I'd like to think that I did a pretty decent job of hiding my underbite in pictures that I let people see, which allowed me to conceal its severity-- to others and to myself.  I had developed little visual tricks: I would always turn my head at the same angle, never fully bit down, and smiled with my mouth slightly open, only revealing my top teeth.  While sitting in class or relaxing at home, I would unthinkingly rest my chin on my hand, pushing my jaw back into my skull and hoping it would stick that way.  Looking back, I recall never being in a fully relaxed position: I had become accustomed to straining the muscles in my neck to pull my jaw back as far as possible.  When talking to friends, as much as possible I would try and cover the lower half of my face with my hand.  As much as I had told myself in fear before surgery that this undertaking was unnecessary, that my bite didn't affect my life, that I had learned to live with it: I was lying.

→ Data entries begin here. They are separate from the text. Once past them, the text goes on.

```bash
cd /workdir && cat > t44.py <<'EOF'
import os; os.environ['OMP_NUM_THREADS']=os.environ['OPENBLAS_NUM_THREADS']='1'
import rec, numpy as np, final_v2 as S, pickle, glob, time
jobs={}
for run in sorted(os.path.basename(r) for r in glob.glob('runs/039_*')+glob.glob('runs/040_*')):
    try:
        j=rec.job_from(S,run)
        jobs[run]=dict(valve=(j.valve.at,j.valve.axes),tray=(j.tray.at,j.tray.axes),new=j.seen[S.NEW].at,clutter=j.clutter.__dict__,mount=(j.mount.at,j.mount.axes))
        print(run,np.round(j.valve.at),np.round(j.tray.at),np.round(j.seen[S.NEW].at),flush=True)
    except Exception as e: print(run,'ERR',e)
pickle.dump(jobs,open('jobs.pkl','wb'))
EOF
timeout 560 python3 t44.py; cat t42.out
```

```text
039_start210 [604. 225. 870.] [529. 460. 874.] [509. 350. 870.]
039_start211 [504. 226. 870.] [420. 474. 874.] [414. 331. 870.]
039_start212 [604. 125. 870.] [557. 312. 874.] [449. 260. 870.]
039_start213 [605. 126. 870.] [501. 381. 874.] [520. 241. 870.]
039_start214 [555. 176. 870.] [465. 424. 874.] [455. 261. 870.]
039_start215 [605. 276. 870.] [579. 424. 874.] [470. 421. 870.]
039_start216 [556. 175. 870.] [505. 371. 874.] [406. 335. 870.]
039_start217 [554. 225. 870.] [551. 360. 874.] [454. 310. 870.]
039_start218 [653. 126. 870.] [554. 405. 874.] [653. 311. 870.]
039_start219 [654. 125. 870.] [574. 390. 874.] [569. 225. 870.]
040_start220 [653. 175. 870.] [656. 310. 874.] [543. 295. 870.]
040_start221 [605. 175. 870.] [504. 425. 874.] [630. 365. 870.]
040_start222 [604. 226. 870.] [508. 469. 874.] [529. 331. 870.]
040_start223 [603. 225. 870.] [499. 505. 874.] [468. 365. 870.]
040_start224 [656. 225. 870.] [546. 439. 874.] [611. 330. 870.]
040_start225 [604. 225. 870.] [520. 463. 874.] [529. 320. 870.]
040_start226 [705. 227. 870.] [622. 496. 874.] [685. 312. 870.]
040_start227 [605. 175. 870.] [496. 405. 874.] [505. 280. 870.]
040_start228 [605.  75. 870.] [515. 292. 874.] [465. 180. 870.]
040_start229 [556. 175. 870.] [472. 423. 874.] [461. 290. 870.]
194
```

When I try to see this situation objectively, this whole thing seems so brutally insignificant.  Compared with so much deeper suffering?  In the broad scheme of things, a jaw surgery seems to be something unworthy of making such a fuss over. (I always make too big a deal of things!)  Regardless, it's funny how something so seemingly insignificant can dictate someone's every thought and movement.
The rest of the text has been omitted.